Not Pictured: Jase, Willie or Uncle Si (Special Teams) |
Eagles coach Dick Vermeil was really the prototype for the modern football coach, in that he ate, slept, breathed and dreamed work. He'd retire a couple of years later citing burnout, the result of too many years catching a few hours' sleep on a couch in his office at the Vet after yet another late night studying film. By all accounts he wasn't a Sabanesque tyrant or a Belichickian commissar, demanding complete autonomy over the team and infusing his job of coaching large men in tight stretchy pants with militaristic fervor, but he did up the bar on intensity and the sort of effort expected from coaches. The coaching landscape of today is thus an unfortunate part of his legacy.

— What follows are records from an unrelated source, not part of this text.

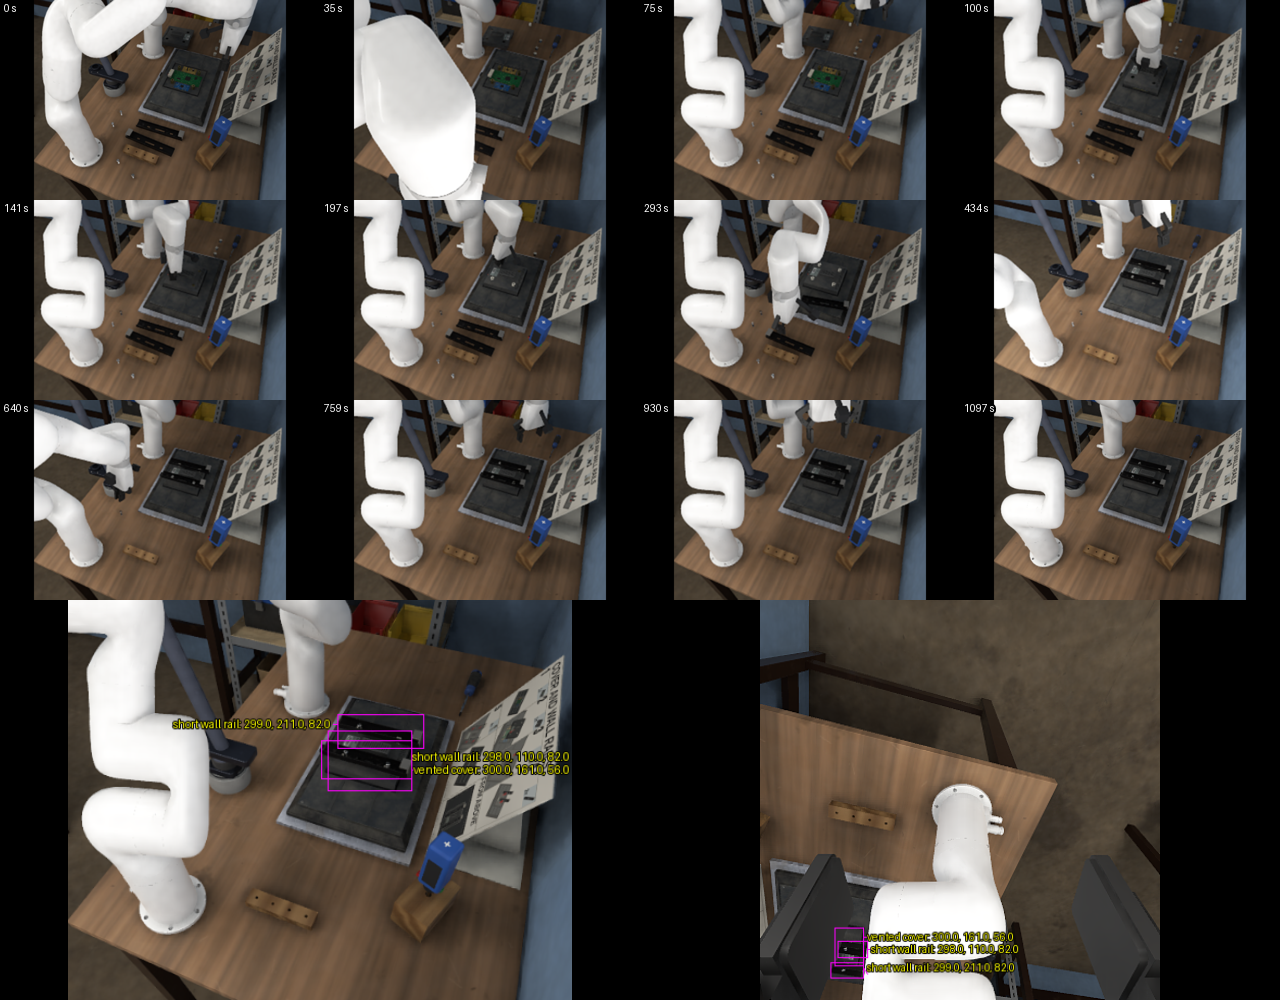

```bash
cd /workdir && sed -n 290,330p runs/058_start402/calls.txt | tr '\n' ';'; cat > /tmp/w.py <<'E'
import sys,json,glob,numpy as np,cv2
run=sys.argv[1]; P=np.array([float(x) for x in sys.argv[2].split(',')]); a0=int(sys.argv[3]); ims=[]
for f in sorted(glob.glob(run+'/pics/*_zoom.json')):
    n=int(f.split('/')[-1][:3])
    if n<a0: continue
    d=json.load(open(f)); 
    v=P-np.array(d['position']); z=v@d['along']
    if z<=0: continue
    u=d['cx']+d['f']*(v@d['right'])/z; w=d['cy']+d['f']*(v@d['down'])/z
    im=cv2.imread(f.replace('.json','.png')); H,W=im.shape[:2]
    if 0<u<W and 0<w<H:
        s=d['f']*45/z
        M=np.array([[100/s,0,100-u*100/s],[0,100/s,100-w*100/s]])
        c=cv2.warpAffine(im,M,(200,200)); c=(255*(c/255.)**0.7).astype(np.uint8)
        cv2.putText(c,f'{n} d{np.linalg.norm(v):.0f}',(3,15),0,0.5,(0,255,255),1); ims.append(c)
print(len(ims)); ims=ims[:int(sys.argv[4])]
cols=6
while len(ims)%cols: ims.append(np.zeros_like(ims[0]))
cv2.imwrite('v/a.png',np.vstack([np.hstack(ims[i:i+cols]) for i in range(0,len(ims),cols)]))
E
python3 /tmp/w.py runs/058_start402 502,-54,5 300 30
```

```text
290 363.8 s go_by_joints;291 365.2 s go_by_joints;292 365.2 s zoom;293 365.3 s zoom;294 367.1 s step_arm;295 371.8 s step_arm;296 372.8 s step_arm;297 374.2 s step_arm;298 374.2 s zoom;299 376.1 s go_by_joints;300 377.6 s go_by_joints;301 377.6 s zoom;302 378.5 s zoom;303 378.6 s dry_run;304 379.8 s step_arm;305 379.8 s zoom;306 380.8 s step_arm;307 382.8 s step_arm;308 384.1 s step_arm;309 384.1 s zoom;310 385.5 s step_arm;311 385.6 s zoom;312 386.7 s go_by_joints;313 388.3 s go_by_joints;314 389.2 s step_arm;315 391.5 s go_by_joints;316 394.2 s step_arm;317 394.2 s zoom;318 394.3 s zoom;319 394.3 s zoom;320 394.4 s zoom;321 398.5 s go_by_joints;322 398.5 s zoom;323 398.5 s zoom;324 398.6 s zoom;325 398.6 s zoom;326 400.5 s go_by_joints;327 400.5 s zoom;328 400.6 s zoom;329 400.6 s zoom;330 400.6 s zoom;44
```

But back in January 1981, that sort of intensity manifested the night before the Super Bowl in a fairly straightforward way: curfew for the Eagles. Rather than risk having his team get sideswiped by the temptations of the French Quarter - all they needed was for Louie Giammona to show up at gametime wearing beads - Vermeil sent Woody Peoples, Keith Krepfle and the rest of the boys to bed early. Their opponents, the Oakland Raiders faced no such restrictions. Led by Ringo Starr movie bit player John Matuszak, a guy nicknamed "the Mad Stork" and the finest football player ever to come out of Colgate (Mark van Eeghen), the Raiders stayed out all night, guzzled whatever the hell they felt like guzzling, and presumably dragged themselves back to their hotel fifteen minutes before gametime.
And then once the game started, they proceeded to beat the clean-living Eagles like they were Keith Moon's crash cymbal. It was over, for all intents and purposes, by halftime. There's a lesson in there somewhere, I suppose, but I don't think anyone ever learned it.